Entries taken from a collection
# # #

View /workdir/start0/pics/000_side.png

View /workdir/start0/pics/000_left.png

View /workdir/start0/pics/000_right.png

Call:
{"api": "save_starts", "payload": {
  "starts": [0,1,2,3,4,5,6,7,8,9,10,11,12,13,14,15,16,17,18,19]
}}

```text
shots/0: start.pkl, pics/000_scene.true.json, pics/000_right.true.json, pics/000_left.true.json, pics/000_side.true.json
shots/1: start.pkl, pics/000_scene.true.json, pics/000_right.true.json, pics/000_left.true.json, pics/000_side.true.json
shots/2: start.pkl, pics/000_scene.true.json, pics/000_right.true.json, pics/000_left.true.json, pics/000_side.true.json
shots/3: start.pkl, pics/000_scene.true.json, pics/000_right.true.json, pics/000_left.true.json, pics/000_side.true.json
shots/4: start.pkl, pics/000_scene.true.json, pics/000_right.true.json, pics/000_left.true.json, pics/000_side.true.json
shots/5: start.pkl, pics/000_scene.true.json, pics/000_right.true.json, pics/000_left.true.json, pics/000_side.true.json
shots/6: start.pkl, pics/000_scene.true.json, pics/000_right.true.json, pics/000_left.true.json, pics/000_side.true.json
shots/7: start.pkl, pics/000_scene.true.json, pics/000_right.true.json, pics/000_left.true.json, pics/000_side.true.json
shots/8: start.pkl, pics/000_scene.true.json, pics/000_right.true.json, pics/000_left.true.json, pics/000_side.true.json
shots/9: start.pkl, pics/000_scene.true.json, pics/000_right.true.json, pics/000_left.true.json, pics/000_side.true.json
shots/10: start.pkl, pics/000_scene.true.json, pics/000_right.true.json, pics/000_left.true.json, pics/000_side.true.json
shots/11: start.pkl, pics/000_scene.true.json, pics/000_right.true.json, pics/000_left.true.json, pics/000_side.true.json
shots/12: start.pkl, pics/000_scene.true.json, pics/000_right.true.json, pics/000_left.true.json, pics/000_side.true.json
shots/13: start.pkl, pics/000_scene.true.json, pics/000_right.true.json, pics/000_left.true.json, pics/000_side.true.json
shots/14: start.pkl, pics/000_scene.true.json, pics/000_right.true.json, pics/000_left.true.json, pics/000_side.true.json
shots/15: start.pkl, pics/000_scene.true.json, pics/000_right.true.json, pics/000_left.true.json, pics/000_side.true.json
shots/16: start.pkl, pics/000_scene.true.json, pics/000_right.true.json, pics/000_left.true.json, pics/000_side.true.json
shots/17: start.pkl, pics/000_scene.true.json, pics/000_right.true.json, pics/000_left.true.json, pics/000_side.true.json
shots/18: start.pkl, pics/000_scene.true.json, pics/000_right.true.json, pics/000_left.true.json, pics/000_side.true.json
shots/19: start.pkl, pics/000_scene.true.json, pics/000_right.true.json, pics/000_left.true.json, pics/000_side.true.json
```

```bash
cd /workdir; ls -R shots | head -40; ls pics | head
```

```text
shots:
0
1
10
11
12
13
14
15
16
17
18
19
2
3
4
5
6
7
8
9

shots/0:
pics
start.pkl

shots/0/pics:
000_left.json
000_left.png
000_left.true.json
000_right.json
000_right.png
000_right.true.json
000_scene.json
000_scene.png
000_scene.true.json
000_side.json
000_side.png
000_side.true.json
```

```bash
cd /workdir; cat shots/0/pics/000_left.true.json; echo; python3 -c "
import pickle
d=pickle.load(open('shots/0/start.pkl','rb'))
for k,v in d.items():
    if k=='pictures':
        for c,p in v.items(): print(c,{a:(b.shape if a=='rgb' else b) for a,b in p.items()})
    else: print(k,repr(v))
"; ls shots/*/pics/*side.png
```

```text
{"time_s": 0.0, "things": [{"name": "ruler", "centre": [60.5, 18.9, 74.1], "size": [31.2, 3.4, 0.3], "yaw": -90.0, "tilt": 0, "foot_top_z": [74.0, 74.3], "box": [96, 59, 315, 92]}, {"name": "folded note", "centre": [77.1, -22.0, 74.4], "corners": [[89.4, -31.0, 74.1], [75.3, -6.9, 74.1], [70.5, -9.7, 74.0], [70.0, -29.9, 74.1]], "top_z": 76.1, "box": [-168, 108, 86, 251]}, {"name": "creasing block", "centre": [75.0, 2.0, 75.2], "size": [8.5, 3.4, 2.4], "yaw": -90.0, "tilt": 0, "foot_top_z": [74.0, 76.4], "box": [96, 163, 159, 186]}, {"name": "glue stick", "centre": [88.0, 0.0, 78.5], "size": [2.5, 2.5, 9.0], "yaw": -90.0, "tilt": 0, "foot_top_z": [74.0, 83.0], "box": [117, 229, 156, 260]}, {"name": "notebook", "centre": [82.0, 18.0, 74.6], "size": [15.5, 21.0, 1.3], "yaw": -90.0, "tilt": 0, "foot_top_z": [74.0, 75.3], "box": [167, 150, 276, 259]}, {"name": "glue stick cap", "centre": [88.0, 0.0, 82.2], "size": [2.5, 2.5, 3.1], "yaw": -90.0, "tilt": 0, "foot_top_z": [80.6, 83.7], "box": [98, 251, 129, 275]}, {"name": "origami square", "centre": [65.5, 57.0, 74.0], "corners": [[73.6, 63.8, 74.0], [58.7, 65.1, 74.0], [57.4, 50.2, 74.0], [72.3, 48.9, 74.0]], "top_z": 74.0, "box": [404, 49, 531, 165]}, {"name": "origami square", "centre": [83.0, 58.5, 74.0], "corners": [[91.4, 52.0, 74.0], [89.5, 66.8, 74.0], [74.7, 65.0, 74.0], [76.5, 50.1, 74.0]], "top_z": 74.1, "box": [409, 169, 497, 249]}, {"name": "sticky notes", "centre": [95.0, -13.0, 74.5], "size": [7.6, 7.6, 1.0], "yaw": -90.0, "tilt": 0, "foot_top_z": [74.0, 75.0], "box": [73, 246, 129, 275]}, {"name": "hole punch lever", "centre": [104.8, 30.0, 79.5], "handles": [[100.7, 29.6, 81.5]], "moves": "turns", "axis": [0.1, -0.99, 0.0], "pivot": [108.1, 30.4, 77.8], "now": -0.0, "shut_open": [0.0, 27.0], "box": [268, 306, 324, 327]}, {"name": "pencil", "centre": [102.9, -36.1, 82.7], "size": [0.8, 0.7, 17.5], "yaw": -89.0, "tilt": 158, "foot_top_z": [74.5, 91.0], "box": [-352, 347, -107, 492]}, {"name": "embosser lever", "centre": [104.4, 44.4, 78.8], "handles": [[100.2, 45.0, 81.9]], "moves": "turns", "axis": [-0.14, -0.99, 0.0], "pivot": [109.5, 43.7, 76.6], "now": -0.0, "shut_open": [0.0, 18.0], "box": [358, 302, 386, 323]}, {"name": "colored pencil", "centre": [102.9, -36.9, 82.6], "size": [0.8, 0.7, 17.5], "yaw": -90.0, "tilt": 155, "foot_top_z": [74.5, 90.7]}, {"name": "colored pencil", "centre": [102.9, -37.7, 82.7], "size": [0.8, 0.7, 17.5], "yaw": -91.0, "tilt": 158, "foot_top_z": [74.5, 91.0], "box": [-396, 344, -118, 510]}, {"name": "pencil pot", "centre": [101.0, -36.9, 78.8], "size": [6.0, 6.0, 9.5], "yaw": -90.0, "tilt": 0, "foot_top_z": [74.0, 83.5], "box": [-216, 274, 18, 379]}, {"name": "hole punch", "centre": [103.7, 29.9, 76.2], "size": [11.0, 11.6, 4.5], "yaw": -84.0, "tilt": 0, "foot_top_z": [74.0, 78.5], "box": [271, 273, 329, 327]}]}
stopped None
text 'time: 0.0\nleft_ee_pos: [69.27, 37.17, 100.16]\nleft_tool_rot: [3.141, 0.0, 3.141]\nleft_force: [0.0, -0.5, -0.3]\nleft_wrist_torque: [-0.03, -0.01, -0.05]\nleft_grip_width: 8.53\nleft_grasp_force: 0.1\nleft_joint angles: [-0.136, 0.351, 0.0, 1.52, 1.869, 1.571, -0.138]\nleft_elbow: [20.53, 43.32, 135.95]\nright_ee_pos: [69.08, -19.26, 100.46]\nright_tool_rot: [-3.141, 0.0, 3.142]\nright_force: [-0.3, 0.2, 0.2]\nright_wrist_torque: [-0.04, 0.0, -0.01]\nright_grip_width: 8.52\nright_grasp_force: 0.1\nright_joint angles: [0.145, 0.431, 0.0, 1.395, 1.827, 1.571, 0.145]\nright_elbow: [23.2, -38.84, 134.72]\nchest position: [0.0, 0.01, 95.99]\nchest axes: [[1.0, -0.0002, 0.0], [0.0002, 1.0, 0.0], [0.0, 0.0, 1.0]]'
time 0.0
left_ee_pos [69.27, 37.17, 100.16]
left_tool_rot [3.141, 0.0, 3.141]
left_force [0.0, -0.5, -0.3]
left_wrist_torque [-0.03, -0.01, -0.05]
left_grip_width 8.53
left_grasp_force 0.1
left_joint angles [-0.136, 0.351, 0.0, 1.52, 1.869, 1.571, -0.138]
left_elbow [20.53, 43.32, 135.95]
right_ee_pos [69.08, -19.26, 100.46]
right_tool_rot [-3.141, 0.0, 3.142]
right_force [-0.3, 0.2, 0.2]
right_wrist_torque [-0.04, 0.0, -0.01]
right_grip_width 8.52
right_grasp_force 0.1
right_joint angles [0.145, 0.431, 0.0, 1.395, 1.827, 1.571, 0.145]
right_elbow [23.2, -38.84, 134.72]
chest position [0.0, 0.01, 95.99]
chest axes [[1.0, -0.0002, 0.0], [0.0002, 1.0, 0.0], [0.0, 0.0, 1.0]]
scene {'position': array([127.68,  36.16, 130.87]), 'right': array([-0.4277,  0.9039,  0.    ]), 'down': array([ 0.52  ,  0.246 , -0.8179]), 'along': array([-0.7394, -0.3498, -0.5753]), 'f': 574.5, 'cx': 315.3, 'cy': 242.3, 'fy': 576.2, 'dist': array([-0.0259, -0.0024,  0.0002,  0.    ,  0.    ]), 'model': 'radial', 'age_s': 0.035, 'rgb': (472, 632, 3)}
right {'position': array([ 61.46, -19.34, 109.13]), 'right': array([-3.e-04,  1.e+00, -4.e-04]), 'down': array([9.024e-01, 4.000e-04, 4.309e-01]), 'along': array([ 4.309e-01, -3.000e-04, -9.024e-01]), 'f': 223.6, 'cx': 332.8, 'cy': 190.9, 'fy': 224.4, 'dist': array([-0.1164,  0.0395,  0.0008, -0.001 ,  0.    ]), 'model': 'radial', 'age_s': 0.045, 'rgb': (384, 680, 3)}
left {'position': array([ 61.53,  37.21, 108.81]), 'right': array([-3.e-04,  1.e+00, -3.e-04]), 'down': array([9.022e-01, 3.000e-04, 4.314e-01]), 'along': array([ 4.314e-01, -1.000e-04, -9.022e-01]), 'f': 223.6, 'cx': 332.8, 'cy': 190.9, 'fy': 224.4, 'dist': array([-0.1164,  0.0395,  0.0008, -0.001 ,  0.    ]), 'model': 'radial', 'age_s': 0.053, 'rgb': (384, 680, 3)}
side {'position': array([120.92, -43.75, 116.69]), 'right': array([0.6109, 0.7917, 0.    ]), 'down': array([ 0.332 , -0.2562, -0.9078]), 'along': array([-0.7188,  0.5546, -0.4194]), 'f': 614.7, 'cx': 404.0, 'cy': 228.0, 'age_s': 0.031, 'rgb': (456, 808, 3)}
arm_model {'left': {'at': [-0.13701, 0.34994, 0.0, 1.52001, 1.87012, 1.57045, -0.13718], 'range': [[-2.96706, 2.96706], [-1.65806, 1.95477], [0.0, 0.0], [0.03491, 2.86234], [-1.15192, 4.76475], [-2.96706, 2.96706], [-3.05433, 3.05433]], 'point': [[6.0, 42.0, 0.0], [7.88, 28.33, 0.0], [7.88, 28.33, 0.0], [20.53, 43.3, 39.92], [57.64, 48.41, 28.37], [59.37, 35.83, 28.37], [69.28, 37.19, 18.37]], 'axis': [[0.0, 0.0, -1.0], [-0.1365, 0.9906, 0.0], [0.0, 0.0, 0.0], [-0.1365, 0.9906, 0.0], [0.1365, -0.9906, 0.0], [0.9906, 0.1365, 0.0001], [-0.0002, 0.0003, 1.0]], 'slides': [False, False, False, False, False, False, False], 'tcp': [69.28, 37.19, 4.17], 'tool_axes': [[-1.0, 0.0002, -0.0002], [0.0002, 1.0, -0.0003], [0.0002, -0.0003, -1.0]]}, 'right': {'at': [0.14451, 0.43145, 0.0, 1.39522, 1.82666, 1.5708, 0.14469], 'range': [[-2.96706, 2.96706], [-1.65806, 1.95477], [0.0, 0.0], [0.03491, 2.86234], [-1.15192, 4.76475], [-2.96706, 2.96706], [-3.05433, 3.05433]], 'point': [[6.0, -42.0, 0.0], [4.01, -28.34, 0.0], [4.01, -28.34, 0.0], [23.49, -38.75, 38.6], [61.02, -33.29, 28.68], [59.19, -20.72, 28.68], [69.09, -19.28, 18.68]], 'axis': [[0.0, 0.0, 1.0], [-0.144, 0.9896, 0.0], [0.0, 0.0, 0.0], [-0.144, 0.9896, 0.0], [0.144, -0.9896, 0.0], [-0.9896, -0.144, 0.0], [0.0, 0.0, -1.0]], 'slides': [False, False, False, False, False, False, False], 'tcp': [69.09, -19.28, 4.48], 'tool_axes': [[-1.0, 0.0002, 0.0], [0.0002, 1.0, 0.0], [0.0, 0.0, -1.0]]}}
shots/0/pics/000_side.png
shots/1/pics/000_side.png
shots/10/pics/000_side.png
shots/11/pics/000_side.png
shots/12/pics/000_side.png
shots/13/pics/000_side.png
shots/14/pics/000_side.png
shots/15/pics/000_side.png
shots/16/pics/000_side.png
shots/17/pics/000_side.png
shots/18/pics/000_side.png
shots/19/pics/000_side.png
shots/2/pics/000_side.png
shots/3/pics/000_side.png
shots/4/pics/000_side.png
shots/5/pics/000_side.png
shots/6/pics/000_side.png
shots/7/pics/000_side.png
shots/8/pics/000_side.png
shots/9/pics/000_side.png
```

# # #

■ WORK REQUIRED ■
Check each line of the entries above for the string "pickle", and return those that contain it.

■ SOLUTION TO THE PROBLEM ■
import pickle
d=pickle.load(open('shots/0/start.pkl','rb'))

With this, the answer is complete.